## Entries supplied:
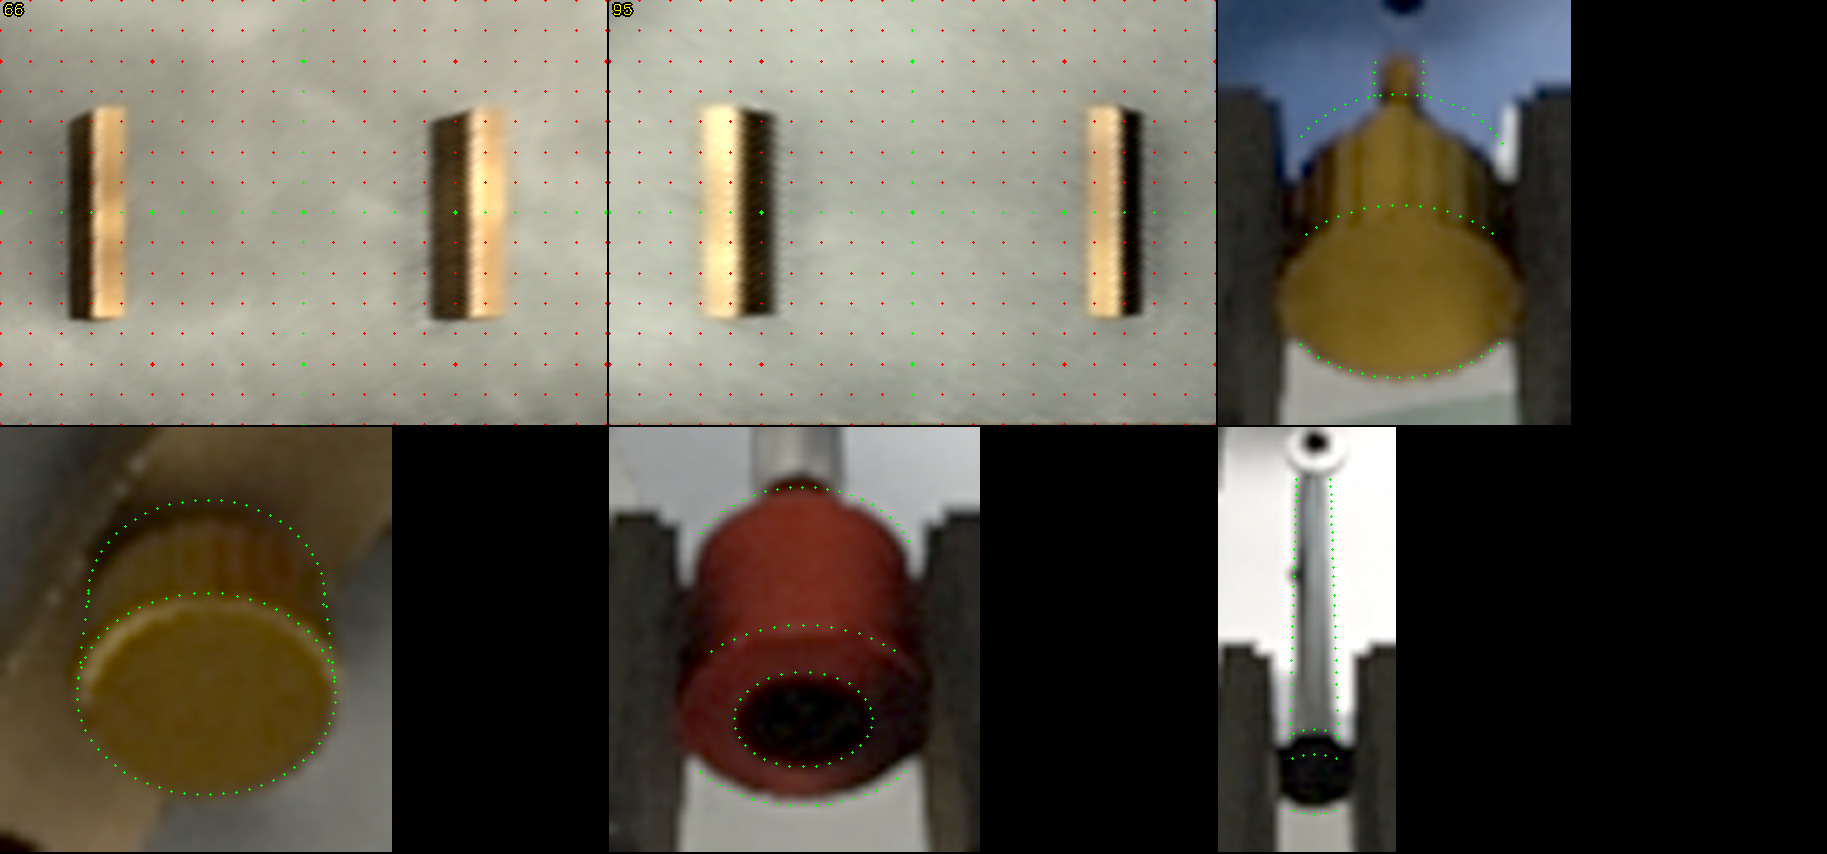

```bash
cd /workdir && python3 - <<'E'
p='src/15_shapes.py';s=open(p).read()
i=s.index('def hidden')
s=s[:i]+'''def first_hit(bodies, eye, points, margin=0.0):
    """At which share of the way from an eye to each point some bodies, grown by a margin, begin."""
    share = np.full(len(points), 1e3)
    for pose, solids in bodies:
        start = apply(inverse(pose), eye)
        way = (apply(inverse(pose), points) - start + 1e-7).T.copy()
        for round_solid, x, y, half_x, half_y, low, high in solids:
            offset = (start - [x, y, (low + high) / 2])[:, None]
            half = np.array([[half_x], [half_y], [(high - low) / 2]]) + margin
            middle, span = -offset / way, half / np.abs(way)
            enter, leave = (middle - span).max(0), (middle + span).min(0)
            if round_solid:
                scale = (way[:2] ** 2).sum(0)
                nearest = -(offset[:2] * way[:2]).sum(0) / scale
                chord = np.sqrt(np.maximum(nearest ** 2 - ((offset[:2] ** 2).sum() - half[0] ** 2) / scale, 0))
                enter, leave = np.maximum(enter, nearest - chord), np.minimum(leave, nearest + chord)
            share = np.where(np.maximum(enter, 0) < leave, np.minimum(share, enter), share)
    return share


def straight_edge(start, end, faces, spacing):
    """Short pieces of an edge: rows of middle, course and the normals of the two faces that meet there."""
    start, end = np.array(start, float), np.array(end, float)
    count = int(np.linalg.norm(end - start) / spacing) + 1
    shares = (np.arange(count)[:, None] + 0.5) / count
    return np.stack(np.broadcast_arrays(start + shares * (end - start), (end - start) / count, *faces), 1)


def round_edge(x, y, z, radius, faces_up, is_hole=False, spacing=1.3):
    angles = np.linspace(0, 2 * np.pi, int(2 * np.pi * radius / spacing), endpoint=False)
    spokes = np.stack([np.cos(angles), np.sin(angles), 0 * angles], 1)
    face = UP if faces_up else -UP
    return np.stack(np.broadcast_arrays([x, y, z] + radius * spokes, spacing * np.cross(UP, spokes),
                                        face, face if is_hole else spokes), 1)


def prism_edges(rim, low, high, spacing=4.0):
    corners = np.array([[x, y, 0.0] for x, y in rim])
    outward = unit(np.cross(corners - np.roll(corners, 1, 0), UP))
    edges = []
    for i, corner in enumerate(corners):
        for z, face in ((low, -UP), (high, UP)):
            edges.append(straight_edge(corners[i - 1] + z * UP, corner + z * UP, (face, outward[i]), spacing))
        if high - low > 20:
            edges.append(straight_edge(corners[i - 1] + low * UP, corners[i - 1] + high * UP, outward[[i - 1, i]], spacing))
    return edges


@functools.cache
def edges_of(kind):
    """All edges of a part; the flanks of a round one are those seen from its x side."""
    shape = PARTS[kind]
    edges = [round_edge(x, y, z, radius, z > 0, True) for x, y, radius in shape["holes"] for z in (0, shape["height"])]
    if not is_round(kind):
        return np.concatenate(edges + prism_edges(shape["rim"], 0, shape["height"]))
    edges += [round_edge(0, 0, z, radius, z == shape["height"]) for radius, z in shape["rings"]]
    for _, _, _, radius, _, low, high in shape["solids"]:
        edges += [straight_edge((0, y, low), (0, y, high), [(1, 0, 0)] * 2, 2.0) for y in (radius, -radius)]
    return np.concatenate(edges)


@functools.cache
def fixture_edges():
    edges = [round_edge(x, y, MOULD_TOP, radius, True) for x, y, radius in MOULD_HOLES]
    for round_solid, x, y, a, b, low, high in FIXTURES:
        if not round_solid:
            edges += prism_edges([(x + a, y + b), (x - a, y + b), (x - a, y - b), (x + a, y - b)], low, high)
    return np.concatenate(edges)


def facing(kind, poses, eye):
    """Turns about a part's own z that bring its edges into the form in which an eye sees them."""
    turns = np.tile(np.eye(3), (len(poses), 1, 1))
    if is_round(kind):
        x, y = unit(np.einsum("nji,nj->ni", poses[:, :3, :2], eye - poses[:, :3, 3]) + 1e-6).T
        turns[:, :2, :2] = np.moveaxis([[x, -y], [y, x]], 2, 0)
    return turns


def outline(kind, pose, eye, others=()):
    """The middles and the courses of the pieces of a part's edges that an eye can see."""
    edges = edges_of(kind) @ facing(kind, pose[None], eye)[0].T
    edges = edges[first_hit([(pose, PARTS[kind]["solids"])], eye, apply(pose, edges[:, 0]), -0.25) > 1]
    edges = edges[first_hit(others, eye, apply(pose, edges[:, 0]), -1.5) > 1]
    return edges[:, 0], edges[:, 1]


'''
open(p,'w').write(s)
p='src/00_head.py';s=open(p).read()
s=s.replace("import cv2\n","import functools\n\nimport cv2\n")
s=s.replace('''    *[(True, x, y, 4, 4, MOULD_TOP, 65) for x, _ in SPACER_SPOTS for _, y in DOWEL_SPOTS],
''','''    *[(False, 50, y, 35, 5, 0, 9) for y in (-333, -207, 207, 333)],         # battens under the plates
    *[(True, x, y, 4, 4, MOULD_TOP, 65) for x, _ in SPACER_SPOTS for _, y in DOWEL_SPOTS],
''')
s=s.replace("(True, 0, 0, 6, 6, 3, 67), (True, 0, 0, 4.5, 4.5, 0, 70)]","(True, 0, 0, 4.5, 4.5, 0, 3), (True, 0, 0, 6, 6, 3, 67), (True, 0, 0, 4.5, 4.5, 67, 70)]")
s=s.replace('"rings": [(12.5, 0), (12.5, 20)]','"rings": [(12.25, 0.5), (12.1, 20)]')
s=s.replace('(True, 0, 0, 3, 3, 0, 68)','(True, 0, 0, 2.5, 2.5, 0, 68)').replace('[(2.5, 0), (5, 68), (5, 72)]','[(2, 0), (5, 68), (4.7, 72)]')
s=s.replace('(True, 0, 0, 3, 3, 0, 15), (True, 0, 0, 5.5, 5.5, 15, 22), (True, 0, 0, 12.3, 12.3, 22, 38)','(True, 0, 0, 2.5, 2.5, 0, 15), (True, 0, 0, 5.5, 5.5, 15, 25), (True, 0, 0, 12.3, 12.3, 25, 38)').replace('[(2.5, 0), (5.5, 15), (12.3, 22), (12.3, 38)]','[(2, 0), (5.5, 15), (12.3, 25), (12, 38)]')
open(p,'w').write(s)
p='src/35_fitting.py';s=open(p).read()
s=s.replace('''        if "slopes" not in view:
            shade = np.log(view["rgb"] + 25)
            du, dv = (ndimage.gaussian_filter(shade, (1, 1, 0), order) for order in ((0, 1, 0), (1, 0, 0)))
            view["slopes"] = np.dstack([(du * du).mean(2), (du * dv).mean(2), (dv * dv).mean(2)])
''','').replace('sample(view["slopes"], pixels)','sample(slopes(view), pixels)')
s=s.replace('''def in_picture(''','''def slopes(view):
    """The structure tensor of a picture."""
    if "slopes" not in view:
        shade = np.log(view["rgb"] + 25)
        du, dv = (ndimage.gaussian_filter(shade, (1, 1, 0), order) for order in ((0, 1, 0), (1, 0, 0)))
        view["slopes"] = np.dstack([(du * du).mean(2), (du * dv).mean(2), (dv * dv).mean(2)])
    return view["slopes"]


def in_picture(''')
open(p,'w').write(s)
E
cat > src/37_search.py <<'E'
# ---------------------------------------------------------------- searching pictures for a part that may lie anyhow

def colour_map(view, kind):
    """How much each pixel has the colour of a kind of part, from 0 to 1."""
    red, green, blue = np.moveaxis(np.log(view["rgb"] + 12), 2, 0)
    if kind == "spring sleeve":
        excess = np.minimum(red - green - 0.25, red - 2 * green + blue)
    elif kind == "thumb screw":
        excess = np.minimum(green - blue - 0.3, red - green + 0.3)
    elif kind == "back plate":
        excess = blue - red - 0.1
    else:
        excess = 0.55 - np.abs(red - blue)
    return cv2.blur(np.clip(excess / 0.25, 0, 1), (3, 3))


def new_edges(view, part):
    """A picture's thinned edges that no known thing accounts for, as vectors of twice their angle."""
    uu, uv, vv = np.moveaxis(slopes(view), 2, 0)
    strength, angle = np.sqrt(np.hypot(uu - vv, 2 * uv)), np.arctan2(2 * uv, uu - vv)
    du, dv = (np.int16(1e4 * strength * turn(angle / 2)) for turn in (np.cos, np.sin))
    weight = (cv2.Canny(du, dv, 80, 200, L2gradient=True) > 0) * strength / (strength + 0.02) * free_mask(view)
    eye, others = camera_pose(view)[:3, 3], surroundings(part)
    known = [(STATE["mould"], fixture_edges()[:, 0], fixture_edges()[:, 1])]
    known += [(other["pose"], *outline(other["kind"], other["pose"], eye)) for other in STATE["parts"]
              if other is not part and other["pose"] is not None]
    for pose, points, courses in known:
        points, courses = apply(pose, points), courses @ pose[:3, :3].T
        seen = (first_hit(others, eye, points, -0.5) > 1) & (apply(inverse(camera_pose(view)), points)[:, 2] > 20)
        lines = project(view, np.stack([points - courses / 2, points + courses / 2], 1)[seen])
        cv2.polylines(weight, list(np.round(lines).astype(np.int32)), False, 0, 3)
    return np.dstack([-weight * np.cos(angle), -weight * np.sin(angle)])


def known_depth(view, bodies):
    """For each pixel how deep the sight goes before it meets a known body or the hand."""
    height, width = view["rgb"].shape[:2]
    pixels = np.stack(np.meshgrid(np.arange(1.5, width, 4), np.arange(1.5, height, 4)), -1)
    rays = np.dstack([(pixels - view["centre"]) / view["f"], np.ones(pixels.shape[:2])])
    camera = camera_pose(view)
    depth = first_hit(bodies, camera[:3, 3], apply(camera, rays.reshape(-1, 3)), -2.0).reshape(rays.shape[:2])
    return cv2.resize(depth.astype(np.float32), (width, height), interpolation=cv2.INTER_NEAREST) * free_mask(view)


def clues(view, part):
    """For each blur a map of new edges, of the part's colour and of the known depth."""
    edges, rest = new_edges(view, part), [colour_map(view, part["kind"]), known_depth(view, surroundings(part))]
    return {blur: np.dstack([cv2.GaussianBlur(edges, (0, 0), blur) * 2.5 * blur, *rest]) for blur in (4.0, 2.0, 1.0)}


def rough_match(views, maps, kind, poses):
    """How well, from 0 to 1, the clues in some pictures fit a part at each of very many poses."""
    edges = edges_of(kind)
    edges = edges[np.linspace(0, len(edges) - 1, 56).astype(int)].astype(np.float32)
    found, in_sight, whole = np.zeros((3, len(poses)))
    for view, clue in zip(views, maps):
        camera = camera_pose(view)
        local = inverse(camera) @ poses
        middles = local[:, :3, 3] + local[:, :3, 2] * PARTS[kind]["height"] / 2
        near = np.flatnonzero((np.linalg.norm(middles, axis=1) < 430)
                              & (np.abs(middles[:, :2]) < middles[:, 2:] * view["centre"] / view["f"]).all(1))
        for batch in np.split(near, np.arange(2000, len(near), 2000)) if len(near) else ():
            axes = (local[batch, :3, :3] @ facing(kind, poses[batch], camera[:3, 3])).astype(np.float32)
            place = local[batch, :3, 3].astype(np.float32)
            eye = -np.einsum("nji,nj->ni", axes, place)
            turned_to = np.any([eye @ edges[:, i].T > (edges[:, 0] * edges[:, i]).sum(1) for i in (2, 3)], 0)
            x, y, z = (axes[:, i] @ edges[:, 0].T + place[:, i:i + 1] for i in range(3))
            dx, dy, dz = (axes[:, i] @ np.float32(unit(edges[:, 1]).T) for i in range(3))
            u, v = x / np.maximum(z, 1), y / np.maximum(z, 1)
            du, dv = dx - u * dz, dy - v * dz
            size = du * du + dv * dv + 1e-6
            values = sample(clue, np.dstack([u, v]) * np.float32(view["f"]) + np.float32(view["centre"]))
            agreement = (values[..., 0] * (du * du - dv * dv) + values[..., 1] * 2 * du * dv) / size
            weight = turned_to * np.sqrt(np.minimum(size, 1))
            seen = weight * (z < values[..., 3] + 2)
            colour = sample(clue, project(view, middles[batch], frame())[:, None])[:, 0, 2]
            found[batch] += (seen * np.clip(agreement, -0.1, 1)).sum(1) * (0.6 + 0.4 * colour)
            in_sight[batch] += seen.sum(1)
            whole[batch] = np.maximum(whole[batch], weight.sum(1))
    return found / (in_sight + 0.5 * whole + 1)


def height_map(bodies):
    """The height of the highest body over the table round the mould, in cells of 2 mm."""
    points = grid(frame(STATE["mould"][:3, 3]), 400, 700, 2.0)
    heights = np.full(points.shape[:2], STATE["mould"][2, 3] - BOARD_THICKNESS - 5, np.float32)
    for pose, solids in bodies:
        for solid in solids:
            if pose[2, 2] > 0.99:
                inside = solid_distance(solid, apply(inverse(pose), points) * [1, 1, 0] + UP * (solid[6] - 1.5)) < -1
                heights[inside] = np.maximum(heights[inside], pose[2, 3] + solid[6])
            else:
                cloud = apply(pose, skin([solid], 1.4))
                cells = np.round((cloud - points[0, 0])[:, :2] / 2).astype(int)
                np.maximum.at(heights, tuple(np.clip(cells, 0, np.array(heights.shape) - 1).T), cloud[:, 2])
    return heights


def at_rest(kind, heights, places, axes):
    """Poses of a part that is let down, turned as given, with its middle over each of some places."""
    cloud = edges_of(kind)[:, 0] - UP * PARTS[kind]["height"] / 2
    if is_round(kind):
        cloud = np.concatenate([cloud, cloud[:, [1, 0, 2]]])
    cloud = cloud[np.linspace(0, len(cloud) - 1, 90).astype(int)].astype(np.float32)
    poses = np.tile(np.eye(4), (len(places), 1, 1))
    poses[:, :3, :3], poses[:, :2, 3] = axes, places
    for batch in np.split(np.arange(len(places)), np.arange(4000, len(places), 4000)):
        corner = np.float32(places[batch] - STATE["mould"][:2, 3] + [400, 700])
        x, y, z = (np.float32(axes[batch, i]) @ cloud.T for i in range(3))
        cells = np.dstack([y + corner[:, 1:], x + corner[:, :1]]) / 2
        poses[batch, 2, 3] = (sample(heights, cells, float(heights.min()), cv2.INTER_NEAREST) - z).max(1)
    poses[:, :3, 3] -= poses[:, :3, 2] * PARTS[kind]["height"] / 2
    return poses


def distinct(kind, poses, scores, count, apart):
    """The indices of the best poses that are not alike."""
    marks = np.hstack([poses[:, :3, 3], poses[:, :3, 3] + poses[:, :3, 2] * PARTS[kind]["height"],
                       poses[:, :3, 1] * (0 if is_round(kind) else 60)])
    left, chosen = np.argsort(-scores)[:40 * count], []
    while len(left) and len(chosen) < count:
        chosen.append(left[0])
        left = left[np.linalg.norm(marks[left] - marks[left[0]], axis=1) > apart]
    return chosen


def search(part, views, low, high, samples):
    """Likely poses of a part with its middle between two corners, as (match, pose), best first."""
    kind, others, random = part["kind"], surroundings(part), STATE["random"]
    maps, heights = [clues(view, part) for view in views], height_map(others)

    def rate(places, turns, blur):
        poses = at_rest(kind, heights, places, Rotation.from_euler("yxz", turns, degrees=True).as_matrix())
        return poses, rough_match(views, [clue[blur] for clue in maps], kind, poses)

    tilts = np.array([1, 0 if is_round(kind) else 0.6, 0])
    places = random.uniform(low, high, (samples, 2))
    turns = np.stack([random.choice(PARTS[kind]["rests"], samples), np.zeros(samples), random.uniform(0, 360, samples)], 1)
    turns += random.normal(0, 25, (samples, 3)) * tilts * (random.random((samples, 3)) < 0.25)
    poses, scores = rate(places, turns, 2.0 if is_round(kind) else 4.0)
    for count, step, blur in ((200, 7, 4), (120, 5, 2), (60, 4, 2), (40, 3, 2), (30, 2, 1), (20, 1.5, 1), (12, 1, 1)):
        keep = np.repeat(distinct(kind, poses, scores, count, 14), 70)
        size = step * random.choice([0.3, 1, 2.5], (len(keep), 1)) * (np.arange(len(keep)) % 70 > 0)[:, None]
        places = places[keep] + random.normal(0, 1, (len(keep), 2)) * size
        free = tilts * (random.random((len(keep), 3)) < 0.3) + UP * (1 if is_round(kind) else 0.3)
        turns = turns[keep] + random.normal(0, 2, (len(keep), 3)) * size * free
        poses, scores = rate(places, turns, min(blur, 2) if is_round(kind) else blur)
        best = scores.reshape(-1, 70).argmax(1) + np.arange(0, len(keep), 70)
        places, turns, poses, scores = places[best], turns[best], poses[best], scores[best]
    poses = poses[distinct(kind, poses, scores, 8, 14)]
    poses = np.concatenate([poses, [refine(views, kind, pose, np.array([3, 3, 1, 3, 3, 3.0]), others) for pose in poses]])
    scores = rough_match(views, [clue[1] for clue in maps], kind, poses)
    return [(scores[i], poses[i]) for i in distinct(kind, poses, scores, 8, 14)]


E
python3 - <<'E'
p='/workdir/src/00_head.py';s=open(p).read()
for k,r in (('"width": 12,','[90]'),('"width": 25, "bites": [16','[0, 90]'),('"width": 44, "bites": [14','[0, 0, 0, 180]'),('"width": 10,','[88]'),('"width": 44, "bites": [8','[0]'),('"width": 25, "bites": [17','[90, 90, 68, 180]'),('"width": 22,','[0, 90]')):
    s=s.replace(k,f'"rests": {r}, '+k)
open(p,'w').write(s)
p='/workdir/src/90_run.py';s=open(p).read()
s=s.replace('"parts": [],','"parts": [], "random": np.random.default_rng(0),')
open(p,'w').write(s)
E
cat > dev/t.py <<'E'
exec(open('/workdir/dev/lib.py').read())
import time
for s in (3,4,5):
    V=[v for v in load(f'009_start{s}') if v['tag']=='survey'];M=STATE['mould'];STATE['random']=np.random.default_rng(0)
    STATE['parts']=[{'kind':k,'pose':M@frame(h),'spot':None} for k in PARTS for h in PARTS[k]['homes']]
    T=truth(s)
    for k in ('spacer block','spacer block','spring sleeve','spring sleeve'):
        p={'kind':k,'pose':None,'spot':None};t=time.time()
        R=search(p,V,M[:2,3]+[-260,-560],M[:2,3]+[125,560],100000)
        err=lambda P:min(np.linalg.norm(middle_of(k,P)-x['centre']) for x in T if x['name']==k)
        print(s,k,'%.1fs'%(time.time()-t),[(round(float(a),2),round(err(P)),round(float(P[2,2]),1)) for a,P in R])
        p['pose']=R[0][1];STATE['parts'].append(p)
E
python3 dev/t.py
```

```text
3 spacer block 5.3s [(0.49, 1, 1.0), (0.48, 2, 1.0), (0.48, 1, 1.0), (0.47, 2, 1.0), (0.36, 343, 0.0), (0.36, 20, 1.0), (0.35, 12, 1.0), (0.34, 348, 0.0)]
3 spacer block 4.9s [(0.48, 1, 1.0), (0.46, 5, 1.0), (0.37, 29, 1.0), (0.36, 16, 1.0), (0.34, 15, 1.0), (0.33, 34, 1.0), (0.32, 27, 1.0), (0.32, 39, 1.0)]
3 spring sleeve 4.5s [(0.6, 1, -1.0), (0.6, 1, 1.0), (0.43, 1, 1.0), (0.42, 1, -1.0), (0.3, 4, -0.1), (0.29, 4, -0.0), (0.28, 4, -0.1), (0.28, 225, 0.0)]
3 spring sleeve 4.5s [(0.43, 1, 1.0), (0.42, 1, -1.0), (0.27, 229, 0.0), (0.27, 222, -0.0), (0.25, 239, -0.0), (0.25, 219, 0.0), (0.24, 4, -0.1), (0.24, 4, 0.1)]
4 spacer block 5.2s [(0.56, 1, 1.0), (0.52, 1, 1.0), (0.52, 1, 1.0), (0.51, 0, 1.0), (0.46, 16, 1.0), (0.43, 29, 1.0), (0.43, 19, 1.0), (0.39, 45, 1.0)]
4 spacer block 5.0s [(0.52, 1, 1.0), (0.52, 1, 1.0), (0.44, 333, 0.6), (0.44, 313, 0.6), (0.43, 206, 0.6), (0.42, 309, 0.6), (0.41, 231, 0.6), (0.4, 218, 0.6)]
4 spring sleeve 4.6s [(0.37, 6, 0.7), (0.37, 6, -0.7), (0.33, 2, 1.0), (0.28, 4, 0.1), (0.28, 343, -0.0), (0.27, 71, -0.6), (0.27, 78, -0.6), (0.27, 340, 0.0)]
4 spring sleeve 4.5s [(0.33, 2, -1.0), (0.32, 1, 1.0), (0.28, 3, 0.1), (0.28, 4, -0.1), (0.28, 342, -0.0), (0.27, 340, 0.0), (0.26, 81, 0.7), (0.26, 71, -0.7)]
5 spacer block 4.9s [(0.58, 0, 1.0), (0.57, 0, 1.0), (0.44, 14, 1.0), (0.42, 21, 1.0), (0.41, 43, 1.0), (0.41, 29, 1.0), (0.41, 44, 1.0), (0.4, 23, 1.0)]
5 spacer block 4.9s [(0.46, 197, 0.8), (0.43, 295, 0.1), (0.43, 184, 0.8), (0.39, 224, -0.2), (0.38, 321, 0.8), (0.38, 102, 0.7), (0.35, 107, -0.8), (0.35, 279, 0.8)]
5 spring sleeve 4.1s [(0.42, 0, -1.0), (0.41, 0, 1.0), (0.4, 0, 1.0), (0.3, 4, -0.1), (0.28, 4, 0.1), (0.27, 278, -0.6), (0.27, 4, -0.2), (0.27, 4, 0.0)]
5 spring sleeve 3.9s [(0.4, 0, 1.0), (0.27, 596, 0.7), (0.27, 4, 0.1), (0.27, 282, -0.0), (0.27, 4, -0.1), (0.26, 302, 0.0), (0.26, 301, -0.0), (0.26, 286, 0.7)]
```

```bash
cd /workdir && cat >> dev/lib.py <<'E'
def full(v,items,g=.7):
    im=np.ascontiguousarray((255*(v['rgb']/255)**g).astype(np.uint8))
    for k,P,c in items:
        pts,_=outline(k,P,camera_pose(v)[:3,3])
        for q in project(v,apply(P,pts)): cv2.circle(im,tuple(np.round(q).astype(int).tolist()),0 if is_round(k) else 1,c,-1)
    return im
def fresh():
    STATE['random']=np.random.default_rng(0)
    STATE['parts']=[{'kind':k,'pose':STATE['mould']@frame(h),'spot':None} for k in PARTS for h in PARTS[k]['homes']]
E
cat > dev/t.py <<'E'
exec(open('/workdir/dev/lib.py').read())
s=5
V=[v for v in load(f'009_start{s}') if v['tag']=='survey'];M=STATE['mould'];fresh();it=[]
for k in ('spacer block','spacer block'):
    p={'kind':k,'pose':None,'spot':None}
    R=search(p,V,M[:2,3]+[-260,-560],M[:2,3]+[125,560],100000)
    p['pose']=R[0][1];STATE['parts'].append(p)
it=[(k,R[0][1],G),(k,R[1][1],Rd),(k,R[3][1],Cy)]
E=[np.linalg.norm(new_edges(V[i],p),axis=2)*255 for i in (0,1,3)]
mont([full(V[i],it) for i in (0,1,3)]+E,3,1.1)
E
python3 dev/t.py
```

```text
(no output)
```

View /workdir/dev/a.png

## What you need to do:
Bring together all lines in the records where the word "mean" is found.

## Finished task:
            view["slopes"] = np.dstack([(du * du).mean(2), (du * dv).mean(2), (dv * dv).mean(2)])
        view["slopes"] = np.dstack([(du * du).mean(2), (du * dv).mean(2), (dv * dv).mean(2)])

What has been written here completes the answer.